C-level ABI is not the only interface between parts of a program. There are also other things like e.g. well-known filepaths, and the format of those can change. A statically-linked program has no way to work across a break, whereas a dynamically-linked one (many important libraries have not broken SOVERSION in all that time) will know how to deal with the actual modern system layout.

During my tests, all the statically-linked programs I tried from that era crashed immediately. All the dynamically-linked ones worked with no trouble.

saagarjha · a year ago
The kernel breaks ABI? Since when?
mfuzzey · a year ago
I haven't seen such problems on Debian or Ubuntu guess it's par for the course with a bleeding edge distro.

The author seems to be focusing on the disk space advantage and claiming it's not enough to justify the downsides today. I can understand that but I don't think disk space savings are the main advantage of shared dependencies, rather it's centralized security updates. If every package bundles libfoo what happens there's a security vulnerability in libfoo?

cbmuser · a year ago
> If every package bundles libfoo what happens there's a security vulnerability in libfoo?

That’s actually the key point that many people in this discussion seem to miss.

pmontra · a year ago
What happens is that libfoo gets fixed, possibly by the maintainers of the distro, and all the apps using it are good to go again.

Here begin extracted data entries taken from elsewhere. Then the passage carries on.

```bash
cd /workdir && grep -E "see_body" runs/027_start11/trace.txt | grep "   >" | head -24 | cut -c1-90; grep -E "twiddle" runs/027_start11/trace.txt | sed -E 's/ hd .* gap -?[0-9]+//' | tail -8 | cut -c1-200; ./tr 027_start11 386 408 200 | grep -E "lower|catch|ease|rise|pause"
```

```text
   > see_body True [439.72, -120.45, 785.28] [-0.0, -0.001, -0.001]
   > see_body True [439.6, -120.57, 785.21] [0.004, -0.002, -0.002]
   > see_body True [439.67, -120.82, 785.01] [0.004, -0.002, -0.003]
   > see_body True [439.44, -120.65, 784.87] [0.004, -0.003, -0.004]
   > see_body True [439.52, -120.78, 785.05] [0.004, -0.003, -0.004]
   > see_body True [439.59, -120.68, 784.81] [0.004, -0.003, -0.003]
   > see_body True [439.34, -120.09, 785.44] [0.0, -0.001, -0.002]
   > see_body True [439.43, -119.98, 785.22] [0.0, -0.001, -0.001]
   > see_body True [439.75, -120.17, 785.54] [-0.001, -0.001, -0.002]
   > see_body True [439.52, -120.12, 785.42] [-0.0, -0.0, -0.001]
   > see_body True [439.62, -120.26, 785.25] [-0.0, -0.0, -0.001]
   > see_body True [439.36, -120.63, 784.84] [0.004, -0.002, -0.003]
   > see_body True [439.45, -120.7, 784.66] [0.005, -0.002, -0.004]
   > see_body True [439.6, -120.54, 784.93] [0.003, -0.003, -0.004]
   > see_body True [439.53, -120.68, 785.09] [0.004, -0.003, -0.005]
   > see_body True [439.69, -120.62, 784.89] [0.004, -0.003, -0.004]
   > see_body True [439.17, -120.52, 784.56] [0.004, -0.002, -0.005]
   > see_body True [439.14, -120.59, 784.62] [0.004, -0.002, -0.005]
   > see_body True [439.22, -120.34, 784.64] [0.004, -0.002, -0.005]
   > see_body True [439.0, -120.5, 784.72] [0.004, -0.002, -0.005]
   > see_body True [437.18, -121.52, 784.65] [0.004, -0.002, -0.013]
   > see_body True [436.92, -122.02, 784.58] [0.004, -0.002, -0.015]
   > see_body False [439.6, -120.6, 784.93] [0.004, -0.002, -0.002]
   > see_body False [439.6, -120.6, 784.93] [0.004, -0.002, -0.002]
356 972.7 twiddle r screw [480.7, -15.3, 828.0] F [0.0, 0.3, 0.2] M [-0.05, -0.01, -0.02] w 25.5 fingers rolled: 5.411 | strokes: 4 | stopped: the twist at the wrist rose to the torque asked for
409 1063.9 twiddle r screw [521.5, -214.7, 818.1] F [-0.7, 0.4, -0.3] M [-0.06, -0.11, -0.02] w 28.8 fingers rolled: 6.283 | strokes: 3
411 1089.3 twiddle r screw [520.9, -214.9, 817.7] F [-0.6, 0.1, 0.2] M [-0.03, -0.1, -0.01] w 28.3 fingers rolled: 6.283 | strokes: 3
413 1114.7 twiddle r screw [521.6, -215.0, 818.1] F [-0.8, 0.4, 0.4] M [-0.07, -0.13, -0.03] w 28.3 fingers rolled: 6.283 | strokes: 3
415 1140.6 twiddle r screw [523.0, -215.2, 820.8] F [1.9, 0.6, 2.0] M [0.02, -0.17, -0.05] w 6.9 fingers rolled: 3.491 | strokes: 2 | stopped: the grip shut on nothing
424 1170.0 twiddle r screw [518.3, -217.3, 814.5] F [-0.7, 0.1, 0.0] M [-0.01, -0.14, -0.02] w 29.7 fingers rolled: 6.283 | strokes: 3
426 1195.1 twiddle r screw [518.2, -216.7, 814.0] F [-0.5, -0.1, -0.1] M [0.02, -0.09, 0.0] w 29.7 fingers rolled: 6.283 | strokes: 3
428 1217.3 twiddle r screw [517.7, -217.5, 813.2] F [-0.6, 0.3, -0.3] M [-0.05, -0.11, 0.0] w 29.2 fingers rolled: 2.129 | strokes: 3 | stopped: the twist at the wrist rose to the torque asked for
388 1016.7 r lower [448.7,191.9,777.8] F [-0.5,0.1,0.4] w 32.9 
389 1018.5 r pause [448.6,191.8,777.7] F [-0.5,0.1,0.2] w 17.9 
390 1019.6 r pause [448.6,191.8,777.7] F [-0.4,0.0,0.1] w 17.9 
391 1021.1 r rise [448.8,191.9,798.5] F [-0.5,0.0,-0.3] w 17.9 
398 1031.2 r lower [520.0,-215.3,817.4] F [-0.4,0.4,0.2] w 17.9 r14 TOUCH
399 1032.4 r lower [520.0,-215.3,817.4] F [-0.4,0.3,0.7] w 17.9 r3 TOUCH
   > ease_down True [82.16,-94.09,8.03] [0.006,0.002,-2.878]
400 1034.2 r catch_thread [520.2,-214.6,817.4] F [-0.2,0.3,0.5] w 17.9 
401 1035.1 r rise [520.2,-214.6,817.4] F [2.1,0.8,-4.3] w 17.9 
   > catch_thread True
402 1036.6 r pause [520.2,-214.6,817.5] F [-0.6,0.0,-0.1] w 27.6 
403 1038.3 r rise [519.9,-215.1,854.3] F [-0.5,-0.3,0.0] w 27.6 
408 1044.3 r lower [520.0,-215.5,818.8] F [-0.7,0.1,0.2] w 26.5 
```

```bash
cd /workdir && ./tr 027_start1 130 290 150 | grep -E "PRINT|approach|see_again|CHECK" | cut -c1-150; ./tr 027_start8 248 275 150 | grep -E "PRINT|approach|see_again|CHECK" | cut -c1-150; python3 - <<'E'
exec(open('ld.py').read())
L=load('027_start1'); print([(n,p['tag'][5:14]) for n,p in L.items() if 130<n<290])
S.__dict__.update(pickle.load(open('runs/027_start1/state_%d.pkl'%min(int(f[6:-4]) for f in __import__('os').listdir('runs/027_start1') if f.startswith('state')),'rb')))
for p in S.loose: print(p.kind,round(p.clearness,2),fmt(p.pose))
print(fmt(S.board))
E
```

With multiple versions bundled to multiple apps, a good number of those apps will never be updated, at least not in a timely manner, and the computer will be left vulnerable.

sunshowers · a year ago
Then you get an alert that your libfoo has a vulnerability (GitHub does a pretty good job here!) and you roll out a new version with a patched libfoo.
anotherhue · a year ago
Since I switched to nixos all these articles read like people fiddling with struct-packing and optimising their application memory layout. The compiler does it well enough now that we don't have to, so it is with nix and your application filesystem.
__MatrixMan__ · a year ago
I had a similar feeling during the recent crowdstrike incident. Hearing about how people couldn't operate their lathe or whatever because of an update, my initial reaction was:

> Just boot yesterday's config and get on with your life

But then, that's one of those NixOS things that we take for granted.

sshine · a year ago
Not just NixOS. Ubuntu with ZFS creates a snapshot of the system on every `apt install` command.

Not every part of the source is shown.